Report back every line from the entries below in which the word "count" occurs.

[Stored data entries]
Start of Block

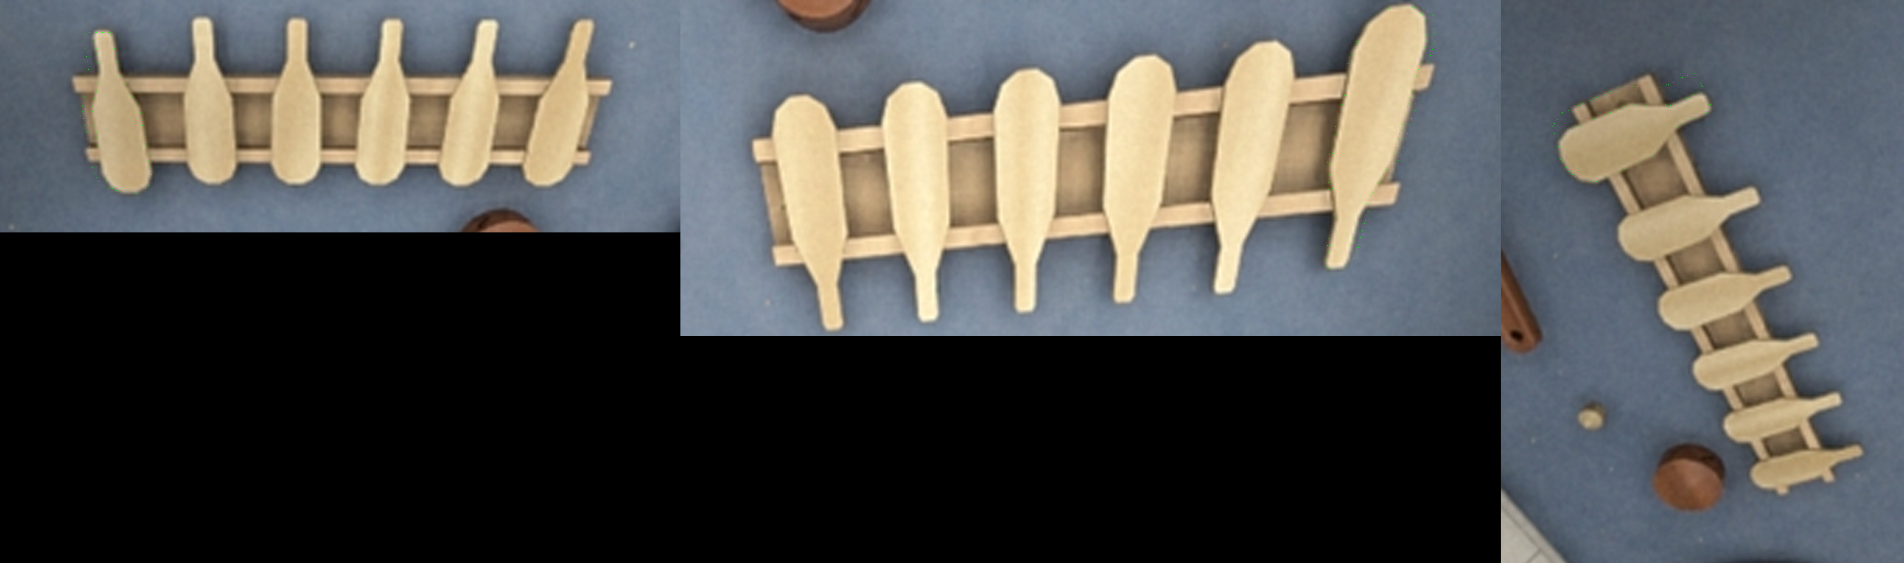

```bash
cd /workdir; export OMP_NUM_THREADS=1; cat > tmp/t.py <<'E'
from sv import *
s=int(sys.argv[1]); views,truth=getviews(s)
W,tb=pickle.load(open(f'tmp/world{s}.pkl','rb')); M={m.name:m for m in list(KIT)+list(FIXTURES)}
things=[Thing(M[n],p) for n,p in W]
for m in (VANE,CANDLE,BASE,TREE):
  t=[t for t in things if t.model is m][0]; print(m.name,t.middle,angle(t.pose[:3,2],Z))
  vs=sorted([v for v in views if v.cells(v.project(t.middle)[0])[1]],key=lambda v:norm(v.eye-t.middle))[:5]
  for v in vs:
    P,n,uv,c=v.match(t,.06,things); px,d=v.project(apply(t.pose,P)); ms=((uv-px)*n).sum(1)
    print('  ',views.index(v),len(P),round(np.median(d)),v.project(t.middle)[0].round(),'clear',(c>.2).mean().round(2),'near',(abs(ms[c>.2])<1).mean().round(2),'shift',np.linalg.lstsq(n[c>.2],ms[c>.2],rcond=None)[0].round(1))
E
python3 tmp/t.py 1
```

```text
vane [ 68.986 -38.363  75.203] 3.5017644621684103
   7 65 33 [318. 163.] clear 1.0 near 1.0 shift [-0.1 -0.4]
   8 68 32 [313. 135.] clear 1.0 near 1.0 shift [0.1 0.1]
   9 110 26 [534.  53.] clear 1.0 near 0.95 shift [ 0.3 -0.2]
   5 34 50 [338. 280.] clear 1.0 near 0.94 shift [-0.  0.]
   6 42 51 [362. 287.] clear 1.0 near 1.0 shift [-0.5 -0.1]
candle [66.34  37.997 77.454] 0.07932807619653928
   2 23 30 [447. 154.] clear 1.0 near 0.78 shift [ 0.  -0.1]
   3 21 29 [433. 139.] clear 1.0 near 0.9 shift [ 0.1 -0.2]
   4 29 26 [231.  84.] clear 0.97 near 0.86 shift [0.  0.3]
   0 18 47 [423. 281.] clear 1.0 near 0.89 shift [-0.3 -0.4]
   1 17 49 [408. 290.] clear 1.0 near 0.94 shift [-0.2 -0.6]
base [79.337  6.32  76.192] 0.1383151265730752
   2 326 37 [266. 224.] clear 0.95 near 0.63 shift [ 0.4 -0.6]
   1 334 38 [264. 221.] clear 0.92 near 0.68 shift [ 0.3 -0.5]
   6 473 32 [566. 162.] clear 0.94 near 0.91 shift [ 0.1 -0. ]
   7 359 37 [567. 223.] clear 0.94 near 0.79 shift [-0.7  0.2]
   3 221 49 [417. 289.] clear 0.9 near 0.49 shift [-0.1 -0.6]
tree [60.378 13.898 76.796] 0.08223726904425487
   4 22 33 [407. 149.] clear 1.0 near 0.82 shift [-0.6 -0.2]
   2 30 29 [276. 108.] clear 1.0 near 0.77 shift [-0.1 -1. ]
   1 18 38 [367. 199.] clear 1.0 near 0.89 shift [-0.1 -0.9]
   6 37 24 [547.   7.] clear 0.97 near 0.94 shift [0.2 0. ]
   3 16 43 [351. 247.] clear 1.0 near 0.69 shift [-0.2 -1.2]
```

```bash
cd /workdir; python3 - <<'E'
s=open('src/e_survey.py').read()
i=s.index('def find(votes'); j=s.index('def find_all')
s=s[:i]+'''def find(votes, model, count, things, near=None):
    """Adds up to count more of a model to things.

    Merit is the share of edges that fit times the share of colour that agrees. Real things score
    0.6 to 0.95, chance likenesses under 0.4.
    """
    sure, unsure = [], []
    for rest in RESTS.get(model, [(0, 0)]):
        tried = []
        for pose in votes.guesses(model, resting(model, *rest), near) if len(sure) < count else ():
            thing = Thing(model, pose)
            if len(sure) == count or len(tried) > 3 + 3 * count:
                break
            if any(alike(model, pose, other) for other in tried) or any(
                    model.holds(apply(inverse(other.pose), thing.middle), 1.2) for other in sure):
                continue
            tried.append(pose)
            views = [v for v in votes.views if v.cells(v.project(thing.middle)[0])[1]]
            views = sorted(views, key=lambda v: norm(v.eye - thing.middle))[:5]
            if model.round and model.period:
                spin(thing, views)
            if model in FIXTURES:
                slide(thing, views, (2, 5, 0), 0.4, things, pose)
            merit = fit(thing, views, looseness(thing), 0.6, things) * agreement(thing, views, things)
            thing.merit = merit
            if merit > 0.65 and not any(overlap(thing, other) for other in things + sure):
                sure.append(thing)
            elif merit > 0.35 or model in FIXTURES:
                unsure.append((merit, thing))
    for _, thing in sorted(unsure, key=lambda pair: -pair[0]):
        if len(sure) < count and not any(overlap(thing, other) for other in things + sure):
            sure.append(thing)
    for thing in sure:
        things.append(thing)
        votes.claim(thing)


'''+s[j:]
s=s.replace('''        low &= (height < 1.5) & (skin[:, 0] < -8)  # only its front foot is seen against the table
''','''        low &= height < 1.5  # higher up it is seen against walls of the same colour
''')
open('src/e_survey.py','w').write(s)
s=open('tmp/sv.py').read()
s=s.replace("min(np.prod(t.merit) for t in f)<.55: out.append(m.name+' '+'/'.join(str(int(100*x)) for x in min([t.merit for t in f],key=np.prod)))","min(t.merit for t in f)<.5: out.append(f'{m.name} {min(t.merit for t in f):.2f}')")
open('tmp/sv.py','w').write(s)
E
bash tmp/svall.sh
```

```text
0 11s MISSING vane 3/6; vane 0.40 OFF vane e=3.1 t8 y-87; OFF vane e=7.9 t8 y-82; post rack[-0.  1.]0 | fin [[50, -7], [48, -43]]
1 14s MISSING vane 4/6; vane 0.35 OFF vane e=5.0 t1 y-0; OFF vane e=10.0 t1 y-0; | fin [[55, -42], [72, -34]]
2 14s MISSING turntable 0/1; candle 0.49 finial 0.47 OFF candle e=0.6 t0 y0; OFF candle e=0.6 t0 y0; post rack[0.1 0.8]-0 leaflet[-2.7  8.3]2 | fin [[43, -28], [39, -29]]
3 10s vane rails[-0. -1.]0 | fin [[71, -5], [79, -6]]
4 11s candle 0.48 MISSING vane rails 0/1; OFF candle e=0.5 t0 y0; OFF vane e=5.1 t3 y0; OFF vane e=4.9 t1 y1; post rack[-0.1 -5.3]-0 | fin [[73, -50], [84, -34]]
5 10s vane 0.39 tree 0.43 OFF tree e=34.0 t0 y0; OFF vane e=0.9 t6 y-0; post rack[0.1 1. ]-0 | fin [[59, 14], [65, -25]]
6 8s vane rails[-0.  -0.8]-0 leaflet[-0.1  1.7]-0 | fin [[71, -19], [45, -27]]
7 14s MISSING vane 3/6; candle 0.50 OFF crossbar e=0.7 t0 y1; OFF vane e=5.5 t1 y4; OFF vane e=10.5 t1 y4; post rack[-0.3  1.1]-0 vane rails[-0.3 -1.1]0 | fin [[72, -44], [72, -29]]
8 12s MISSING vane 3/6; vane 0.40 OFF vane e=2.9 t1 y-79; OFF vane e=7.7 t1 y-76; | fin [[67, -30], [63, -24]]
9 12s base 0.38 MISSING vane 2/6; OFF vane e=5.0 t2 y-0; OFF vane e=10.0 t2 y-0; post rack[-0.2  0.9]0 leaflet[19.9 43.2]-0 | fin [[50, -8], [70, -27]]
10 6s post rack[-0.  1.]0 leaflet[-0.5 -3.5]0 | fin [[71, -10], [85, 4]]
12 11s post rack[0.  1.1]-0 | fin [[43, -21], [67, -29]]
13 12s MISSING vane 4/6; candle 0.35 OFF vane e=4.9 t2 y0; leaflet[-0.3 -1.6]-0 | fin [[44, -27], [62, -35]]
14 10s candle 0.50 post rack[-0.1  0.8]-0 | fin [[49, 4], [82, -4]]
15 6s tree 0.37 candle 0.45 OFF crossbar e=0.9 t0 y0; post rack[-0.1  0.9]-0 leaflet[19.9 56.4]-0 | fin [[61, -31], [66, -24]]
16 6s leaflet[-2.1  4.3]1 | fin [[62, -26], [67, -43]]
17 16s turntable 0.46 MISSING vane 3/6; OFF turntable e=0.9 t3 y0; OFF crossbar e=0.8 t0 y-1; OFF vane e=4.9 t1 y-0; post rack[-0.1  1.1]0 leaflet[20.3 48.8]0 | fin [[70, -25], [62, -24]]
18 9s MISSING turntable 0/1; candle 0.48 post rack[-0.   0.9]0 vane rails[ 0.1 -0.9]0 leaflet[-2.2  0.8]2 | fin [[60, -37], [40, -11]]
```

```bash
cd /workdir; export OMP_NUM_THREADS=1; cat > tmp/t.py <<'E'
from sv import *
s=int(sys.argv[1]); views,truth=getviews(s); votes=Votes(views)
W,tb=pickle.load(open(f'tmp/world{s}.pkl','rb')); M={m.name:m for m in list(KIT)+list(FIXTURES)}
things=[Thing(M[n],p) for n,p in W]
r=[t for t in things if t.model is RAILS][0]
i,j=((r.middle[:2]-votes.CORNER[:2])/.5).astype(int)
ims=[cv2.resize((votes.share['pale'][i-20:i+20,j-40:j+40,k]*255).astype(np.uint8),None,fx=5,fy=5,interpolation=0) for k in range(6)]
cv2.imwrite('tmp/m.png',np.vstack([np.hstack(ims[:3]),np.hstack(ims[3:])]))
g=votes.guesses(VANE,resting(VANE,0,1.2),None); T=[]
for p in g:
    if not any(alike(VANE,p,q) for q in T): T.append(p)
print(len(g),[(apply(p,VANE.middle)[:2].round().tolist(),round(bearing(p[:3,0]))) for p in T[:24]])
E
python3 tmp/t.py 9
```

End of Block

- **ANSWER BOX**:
s=s[:i]+'''def find(votes, model, count, things, near=None):
    """Adds up to count more of a model to things.
        for pose in votes.guesses(model, resting(model, *rest), near) if len(sure) < count else ():
            if len(sure) == count or len(tried) > 3 + 3 * count:
        if len(sure) < count and not any(overlap(thing, other) for other in things + sure):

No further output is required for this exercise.